On 10 October 2015, a large fire swept through a halting site on Glenamuck Road.

==Transport==
Carrickmines railway station originally lay on the Dublin and South Eastern Railway's Harcourt Street line to Bray. It opened on 10 July 1854 and later served the nearby tennis and croquet club until its closure on 1 January 1959 when CIÉ mothballed the Harcourt Street line. The station building became a private residence and was extended over the former trackbed. This extension was removed in 2009 to make way for the Luas extension to Cherrywood.

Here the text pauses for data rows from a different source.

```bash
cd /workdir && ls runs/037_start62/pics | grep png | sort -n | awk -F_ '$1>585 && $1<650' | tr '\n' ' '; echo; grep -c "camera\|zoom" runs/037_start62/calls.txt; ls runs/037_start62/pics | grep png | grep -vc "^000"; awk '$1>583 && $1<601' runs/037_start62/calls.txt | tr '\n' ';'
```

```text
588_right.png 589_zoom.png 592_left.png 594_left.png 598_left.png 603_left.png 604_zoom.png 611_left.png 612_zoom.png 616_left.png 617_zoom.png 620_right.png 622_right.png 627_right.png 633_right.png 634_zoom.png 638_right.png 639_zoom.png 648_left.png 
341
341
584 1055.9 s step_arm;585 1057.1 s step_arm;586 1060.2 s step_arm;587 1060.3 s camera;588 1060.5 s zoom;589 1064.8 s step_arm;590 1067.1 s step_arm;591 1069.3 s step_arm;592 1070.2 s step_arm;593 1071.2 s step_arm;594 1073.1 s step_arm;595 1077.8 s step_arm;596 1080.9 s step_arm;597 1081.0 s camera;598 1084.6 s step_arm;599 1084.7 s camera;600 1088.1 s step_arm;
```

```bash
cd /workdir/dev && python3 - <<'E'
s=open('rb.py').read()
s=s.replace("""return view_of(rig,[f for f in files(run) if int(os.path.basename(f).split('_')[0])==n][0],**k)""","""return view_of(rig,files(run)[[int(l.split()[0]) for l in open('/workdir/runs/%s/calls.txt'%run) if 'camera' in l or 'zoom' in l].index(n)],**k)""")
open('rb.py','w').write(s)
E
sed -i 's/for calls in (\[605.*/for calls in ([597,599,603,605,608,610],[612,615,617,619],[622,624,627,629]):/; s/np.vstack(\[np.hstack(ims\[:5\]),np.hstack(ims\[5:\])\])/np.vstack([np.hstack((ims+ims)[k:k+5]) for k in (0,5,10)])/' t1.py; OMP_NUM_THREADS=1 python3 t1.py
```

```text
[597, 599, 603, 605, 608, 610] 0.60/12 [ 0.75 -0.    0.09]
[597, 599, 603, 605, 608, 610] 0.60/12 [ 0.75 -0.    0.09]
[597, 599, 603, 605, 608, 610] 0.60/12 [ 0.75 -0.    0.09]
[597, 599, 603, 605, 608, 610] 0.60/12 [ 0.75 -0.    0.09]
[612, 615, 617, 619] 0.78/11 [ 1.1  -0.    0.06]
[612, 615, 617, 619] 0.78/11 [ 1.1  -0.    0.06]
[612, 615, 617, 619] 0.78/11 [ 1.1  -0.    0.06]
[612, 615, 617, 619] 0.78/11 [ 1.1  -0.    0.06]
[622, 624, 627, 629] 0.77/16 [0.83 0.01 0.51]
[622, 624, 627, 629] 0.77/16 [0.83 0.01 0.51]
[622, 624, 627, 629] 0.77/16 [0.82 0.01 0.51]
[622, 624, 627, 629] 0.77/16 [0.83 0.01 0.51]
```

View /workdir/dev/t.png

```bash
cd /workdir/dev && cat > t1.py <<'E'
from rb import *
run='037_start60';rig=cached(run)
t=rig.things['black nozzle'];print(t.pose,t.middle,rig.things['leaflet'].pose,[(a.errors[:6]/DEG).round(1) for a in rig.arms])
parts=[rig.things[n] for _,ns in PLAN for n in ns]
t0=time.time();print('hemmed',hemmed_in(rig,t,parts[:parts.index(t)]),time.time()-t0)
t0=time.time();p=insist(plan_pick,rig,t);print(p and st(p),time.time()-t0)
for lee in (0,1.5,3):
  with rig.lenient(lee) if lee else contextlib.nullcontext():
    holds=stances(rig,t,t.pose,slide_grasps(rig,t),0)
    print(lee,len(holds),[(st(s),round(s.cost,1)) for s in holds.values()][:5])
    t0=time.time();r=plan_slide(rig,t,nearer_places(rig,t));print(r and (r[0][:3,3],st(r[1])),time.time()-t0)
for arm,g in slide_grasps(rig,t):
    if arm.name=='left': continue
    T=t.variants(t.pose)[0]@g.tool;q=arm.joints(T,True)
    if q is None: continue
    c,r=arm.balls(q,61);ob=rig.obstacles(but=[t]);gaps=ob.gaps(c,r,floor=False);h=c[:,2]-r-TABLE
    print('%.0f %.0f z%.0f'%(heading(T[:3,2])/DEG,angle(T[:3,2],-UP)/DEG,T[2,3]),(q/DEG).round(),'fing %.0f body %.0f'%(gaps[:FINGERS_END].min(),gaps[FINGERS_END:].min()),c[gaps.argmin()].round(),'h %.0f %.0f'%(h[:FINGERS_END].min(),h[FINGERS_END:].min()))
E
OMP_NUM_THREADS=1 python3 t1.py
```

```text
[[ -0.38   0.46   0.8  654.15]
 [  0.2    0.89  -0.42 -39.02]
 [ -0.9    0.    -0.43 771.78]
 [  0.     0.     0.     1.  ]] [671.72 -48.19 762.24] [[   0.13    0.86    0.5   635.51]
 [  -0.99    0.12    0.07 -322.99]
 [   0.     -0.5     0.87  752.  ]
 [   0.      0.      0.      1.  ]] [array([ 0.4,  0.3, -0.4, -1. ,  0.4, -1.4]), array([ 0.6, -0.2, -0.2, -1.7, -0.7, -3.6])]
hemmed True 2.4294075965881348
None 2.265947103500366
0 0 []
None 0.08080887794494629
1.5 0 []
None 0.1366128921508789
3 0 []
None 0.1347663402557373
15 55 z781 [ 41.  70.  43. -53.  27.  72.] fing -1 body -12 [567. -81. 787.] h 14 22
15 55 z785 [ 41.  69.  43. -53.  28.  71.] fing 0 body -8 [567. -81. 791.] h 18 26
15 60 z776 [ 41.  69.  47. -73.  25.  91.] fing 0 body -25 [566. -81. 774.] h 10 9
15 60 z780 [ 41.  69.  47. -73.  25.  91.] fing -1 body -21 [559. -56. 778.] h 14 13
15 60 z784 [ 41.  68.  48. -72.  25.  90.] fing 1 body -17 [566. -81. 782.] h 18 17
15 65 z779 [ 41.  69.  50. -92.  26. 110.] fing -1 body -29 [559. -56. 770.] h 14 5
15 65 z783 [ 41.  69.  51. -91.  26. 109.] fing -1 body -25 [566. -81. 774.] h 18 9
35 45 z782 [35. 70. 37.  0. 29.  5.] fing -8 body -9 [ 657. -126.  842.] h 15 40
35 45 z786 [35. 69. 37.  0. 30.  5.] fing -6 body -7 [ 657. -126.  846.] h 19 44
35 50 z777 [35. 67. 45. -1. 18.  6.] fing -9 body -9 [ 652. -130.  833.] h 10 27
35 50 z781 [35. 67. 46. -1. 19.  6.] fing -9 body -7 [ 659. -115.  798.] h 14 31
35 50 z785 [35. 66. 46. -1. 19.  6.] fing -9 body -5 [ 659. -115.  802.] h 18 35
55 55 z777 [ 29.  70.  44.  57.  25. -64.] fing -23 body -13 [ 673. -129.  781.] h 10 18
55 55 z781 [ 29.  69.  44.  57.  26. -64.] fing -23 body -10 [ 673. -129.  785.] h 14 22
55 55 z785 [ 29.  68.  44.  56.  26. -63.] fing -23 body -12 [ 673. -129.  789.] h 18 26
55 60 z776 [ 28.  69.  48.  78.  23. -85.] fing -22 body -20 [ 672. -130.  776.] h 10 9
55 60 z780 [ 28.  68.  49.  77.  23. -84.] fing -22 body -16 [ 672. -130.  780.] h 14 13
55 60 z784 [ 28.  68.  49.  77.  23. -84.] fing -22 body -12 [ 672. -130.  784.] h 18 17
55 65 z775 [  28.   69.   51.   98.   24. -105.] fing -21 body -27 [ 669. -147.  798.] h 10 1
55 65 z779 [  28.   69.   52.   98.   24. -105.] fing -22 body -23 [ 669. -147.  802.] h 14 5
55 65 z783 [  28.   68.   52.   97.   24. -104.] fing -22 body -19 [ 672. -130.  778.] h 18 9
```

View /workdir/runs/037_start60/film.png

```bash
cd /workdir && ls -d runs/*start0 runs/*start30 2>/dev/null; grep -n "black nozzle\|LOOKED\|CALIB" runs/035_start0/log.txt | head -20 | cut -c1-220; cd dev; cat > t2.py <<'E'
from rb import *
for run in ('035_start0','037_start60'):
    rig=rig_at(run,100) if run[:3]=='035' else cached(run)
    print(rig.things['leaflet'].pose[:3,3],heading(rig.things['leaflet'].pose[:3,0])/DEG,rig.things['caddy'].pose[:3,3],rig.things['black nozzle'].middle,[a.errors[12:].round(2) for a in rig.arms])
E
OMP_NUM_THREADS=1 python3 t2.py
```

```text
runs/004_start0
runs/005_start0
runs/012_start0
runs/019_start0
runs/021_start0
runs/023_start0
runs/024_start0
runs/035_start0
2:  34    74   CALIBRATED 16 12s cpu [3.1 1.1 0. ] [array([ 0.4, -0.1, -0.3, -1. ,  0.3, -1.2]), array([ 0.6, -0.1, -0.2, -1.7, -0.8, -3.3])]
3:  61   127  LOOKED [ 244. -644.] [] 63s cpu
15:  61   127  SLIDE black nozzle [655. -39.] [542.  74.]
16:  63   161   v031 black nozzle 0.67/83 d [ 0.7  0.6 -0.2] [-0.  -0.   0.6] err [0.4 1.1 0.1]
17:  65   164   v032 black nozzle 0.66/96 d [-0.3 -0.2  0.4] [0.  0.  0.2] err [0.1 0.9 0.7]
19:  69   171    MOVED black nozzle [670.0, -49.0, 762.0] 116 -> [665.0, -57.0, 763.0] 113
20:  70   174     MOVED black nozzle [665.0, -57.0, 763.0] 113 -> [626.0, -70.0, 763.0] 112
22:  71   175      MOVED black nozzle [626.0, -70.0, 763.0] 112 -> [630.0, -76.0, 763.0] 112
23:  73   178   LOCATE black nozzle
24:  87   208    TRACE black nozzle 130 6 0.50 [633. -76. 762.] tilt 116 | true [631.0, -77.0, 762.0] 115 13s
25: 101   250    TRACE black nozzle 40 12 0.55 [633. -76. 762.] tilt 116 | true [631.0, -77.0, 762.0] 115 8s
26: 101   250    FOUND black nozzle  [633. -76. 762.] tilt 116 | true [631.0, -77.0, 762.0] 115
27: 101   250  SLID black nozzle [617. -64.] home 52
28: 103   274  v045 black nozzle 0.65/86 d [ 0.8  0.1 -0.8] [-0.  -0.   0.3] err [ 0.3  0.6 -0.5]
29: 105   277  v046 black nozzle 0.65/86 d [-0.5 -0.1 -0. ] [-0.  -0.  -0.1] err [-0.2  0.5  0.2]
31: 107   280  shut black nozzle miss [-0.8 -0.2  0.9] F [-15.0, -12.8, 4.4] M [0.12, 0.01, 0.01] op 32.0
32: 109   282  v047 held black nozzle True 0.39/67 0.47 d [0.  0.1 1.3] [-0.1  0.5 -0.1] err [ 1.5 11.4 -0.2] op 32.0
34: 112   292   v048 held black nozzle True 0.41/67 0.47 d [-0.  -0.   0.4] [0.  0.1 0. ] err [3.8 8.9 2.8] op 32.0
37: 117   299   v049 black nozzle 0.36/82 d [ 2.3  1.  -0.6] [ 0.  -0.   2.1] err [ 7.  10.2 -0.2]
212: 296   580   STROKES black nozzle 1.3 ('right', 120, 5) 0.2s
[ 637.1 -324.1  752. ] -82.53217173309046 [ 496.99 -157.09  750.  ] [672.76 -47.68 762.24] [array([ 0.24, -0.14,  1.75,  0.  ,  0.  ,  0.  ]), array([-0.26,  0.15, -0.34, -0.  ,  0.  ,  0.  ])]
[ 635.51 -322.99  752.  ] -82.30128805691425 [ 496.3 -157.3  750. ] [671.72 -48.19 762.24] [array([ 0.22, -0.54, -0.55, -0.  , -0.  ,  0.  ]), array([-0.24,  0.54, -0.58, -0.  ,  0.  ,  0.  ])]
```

Carrickmines Luas stop opened on 16 July 2010 on the Green Line's extension from Sandyford down to Brides Glen in Cherrywood. It lies in the northeast of the settlement behind the former railway station and has a park and ride facility. It is also served by regular Go-Ahead L26 services which pass through Carrickmines on their route from Blackrock to Kilternan.

==Cultural references==
Carrickmines is mentioned in James Joyce's novel A Portrait of the Artist as a Young Man, in which it is described as an area dominated by fields. It also appears in the 1961 film Johnny Nobody.